For one, comparing ONLY Luke and Anakin ignores the MANY MANY MANY other Jedi we are introduced to in the PT who seem perfectly successful and happy as Jedi, most notably Obi-Wan, Yoda, and Mace Windu. If we include TCW, you can bring in a bunch of others like Luminara Unduli, Aayla Secura, Quinlan Vos, Kit Fisto, Plo Koon, Adi Gallia, Eeth Koth, Saesee Tiin, Jocasta Nu, and Tera Sinube. All Jedi Knights and Masters of varying ages and species who are all VERY happy and successful Jedi. So it seems a little disingenuous to ONLY compare Luke to Anakin and come to the conclusion that full training doesn't work when there are plenty of OTHER Jedi from the Prequels era who weren't, you know, genocidal maniacs.
And sure, some Jedi can leave. The Jedi don't force anyone to stay. But let's look at those people who left. Nearly ALL OF THEM leave because they end up turning to darkness and becoming evil, so I feel like that doesn't really speak to the Jedi having done something wrong and more about how if you leave the path of the Jedi, you're probably going to lose your sense of compassion and selflessness. But even among those people, the thing that causes them to turn on the Jedi is generally NOT THE JEDI THEMSELVES, but an outside force or event. For characters like Barriss and Krell, it's the war and the hopelessness and despair it creates. For characters like Bode and Malicos, it's Order 66 and the loneliness and trauma of that sudden loss. For Ahsoka, it's being framed by a friend who was no longer a Jedi and a lack of trust in herself (this changes after the Disney buy-out and Ahsoka DOES start blaming the Jedi for leaving, but she doesn't initially, and for a while she's still intentionally said to ACT like a Jedi and is implied to be seriously considering returning to the Order before Order 66 happens). Dooku is more disillusioned with the Republic and the Senate than he is the Jedi themselves (this, again, has been more recently changed to be a disillusionment with the Jedi, but that's not at all true in earlier iterations of him). Even with Anakin, what causes him to betray the Jedi isn't actually a dislike of the Jedi themselves, but a fear of losing someone he cares about who isn't even a Jedi herself.

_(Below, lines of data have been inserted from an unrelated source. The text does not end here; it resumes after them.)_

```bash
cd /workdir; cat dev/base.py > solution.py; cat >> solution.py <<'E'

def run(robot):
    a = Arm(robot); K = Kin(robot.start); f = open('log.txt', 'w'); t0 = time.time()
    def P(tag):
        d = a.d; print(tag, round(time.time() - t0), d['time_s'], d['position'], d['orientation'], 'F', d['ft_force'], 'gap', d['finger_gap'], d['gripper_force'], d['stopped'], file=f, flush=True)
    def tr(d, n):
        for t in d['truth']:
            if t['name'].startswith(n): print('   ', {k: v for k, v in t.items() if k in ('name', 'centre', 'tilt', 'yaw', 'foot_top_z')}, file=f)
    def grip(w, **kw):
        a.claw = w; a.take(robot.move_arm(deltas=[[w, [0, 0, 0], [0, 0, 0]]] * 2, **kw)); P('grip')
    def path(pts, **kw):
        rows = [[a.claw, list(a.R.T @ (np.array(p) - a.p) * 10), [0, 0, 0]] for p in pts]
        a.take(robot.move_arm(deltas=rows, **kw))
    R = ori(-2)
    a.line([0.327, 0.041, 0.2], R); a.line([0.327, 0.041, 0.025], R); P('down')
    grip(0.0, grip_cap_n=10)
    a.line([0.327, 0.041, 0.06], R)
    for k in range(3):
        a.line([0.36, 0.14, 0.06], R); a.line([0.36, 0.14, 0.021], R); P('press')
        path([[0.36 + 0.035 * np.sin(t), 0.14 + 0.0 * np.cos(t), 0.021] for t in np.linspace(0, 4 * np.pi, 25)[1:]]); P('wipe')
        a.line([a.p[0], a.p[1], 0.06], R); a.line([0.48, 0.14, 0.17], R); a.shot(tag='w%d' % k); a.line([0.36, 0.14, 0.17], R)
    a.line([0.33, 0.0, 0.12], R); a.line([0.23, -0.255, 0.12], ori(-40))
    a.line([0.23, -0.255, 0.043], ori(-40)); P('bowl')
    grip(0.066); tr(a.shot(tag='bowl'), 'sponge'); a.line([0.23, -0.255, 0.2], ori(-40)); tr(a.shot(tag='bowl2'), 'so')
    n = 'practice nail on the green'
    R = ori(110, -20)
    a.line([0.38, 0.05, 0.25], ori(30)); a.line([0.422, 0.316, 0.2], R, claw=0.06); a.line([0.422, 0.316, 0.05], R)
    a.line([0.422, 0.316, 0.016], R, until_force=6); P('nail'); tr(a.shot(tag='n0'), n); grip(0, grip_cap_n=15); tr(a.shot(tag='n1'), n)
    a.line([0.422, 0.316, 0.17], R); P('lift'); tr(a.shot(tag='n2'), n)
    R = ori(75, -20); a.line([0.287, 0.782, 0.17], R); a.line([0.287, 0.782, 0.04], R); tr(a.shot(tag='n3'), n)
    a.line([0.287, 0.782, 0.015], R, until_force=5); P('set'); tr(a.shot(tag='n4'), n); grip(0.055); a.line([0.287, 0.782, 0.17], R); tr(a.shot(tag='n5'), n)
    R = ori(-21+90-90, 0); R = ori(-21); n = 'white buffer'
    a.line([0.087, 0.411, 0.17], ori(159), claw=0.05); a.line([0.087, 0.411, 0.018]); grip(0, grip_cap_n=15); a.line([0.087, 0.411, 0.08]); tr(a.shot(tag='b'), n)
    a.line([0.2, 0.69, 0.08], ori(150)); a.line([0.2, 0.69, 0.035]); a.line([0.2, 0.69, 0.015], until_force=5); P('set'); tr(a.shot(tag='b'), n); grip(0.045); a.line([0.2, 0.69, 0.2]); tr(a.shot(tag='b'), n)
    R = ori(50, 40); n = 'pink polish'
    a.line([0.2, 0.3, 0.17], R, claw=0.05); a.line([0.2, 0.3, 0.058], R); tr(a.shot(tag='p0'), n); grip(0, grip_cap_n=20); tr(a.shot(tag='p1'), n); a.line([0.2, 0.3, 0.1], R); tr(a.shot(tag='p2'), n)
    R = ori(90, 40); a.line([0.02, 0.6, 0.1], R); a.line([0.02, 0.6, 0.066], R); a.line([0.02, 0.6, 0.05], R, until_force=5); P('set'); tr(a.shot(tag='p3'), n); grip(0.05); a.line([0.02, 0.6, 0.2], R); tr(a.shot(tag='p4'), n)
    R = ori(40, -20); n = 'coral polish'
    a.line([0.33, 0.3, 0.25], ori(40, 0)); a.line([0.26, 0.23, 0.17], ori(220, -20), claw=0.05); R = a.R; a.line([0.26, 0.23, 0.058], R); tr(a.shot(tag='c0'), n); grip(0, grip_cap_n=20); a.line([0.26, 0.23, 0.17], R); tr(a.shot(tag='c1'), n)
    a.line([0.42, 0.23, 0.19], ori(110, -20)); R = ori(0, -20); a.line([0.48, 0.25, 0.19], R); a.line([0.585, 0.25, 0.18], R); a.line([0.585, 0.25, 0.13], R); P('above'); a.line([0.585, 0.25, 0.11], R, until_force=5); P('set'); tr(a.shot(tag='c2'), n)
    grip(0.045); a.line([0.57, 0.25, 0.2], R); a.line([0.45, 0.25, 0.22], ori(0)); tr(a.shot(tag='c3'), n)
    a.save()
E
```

So all of the people we know who leave the Jedi in this era don't actually do so because the Jedi do something wrong and most of them become evil as a result.
It's also notable to point out that if we're counting Luke as "half a Jedi" because he didn't get the whole experience that someone during the Prequels era got, Anakin counts as one, too. He came in late and wasn't raised among the Jedi, he never got that kind of experience, so making the comparison to Anakin is an even worse comparison than normal because it's comparing an abnormal experience to another abnormal experience. It's like comparing a Satsuma tangerine to a Mandarin tangerine and saying, "See? The first one is better than the second one because it's only half an orange." Neither one is a real orange, they're tangerines. Anakin cannot be used as an example of the Jedi experience during the Prequels era, so the idea that you could claim Luke "worked" and Anakin "didn't" specifically because Luke only got partial training makes zero sense.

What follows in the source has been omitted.